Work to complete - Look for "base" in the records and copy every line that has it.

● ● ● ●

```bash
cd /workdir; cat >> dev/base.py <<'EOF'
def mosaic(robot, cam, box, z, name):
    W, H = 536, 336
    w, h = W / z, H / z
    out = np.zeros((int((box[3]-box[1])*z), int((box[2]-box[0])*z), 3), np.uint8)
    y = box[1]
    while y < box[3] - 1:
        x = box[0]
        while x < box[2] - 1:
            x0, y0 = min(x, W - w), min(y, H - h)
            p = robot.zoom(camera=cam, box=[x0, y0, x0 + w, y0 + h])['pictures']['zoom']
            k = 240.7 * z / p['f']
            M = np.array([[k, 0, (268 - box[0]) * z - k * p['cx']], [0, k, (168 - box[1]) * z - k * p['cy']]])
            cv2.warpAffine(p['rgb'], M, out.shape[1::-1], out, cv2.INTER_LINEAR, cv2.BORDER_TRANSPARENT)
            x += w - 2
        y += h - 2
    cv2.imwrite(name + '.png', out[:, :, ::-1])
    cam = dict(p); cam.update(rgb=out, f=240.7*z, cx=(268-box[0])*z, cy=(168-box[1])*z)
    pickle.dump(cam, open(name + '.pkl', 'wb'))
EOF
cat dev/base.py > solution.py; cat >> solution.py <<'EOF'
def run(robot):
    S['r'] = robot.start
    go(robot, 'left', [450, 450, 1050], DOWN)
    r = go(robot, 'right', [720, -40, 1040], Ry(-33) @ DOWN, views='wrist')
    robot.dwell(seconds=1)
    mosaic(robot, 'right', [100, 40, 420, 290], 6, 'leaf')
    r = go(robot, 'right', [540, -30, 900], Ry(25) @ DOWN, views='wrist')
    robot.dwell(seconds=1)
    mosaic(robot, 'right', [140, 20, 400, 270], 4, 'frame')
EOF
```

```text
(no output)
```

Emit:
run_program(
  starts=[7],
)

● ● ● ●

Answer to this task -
cd /workdir; cat >> dev/base.py <<'EOF'
cat dev/base.py > solution.py; cat >> solution.py <<'EOF'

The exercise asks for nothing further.